The individuals are described by Lehmann, who further studied the nature of the substance, as almost perfectly rectilinear prisms with nearly sharply defined basal plane end faces. A singular fact about this substance is, that when two individuals approach each other they arrange themselves parallel with a jerk, and then flow into each other, producing a single larger liquid crystal, and often with such rapidity that the eye can scarcely follow the movements. These coalescences appear to be occurring all over the field at once, with the production of larger and larger crystals. Indeed, Lehmann likens it to a struggle between the innumerable individuals, in which the smaller ones are being continually eaten up by the larger.

Vorländer also prepared the ethyl ester of para-azoxy-cinnamic acid, and Lehmann found it to be similarly interesting. The substance separates from a solution in monobromonaphthalene in uniaxial prisms or hemimorphic pyramids, the edges and solid angles of which are more or less rounded, and which appear colourless in the direction of the axis and yellow in all other directions. When pressed between the cover-glass and the micro-slip on which the crystallisation is proceeding, extinction of the light occurs throughout the whole mass when polarised light is being employed and the Nicols are crossed. For throughout the entire substance the particles—whether they are the molecules themselves as Lehmann asserts or aggregations of them in the form of ultramicroscopic crystals—arrange themselves with their optic axes (the crystals being uniaxial) perpendicular to the cover-glass and micro-slip, as in the case of ammonium oleate. Lehmann’s theory is that the molecules themselves are tabular perpendicular to the axis, as in the case just referred to, and that they are thus readily coerced by the pressure of the flat cover-glass to take up positions parallel to it.

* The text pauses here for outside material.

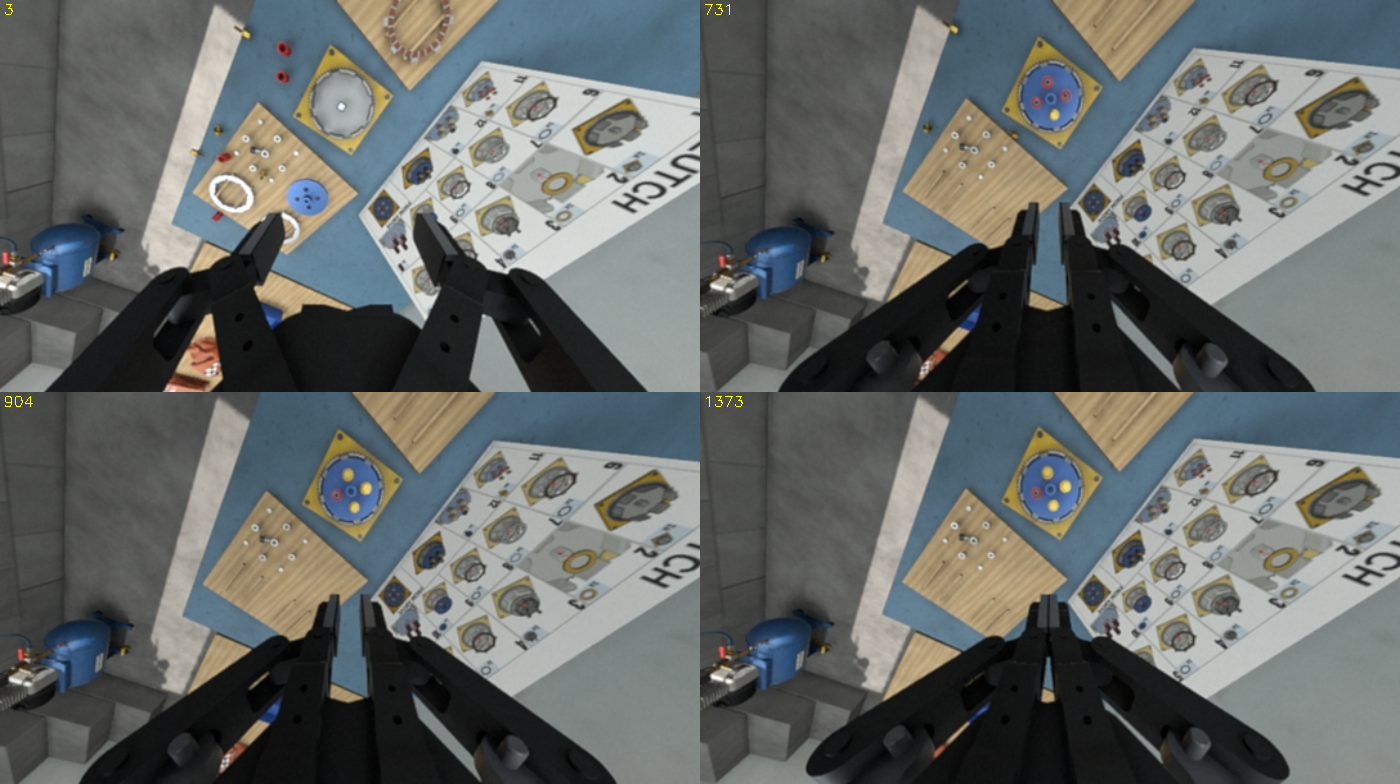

Two further reproductions of photographs, taken in polarised light, of a somewhat remarkable character, which have been placed at the author’s disposal by the courtesy of Prof. Lehmann, are given in Figs. 113 and 114, Plate XXIII. Fig. 113 represents numerous doubly refractive and dichroic strips marking the boundaries of elongated individual crystals of the substance dibenzal benzidine, and affords a graphic idea of the real character of the double refraction displayed by liquid crystals.